The internet is a weird place. Like, really weird. Sure, you can order socks at 3am or find a recipe that uses four kinds of cheese and zero judgment. But it’s also full of digital rabbit holes so strange they’ll keep you up at night. These aren’t your usual Reddit threads. These are the ones that stick in your brain like gum in carpet. So here you go. Ten creepy internet mysteries that still haven’t been solved. Proceed with caution.
1. The Markovian Parallax Denigrate Back in 1996, a bunch of bizarre, nonsensical messages started flooding Usenet groups. They had titles like “Markovian parallax denigrate” and were full of random words that made no sense together. No one knows who posted them or why. Some people think it was early spam. Others think it was a coded message. Or a bot that got loose. Either way, the internet’s never really figured it out.
2. A858 This Reddit account started posting long strings of what looked like random code in 2011. For years, no one could figure it out. A few of the messages got cracked, but most remained a total mystery. Then in 2016, the account just stopped posting. No explanation. Still gives people the creeps.
3. Cicada 3301 Maybe the most famous internet puzzle ever. Starting in 2012, a group calling itself Cicada 3301 posted mind-bending riddles across forums, websites, even physical locations around the world. Some people solved parts of it. Most didn’t. No one knows who was behind it. NSA recruitment test? Cult? ARG? Nobody knows. Still haunts Reddit.
4. Lake City Quiet Pills This one started on Reddit too. A user who went by the name religionofpeace died, and users noticed some weird stuff in their post history. It led to a bizarre site called Lake City Quiet Pills that looked like a crude image host—but the code behind it hinted at possible assassination jobs. It’s unclear if it was real or just an elaborate troll, but either way, very unsettling.
5. The Plague Doctor Video In 2015, a super creepy video started circulating. It showed someone in a plague doctor outfit sending what looked like encrypted messages through flashing lights and sound patterns. The footage was deeply unnerving. Some people thought it was a promo for a game. Others thought it was a threat. Still not officially explained.
6. Webdriver Torso A YouTube account started uploading thousands of short videos showing colored rectangles and electronic beeps. People thought it was a spy code.
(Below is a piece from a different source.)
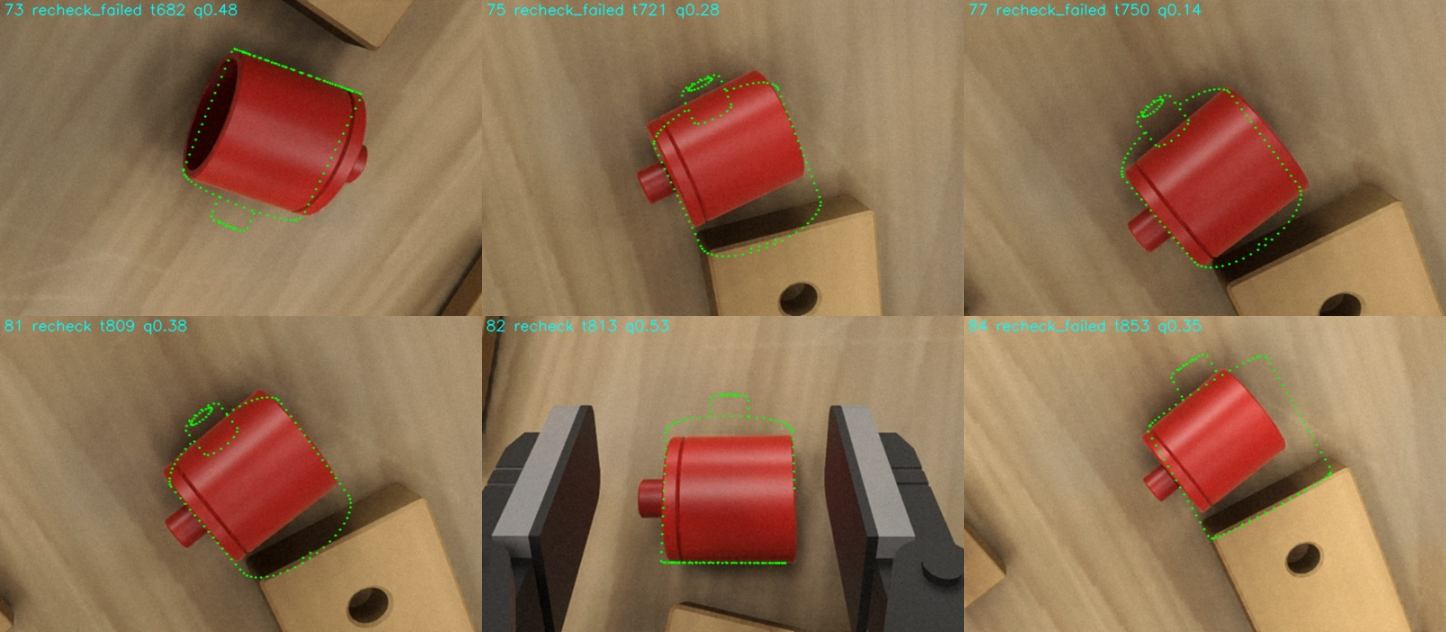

Turns out it was Google testing video quality—but the weird vibe and secrecy around it made it legendary. Also, one of the videos randomly showed the Eiffel Tower. Nobody knows why.
7. The Mystery of 11B-X-1371 Another creepy video, this one showed up in a forest in Poland and involved someone in a mask making strange hand signs. There were Morse code messages, sound spectrograms with hidden images, and a whole bunch of symbols. Some of it got decoded. Most didn’t. It’s still nightmare fuel.
8. I am Sophie This one started on YouTube too. It looked like a vlog from a rich influencer named Sophie. But things got weird fast. Glitches, dark turns, distorted footage. Turned out to be an art project, but it blurred the line between fiction and reality so well that it freaked people out for weeks.
9. The Publius Enigma Back in 1994, someone calling themselves “Publius” started posting cryptic messages on Pink Floyd fan forums, claiming there was a hidden puzzle within the album The Division Bell. Pink Floyd never confirmed it. Fans are still arguing about it. Was it real? A hoax? Just someone bored and clever? Still unclear.
10. Missing Pages from the Voynich Manuscript Online Everyone knows the Voynich Manuscript is weird. But someone once claimed to have found scanned pages online that aren’t in the original physical copy. Then they vanished. Some say it was fake. Others swear they saw it. If true, it means we might be missing even more of this book that already makes zero sense.
So yeah. Sleep tight. The internet remembers everything—even the creepy stuff we can’t explain. Yet.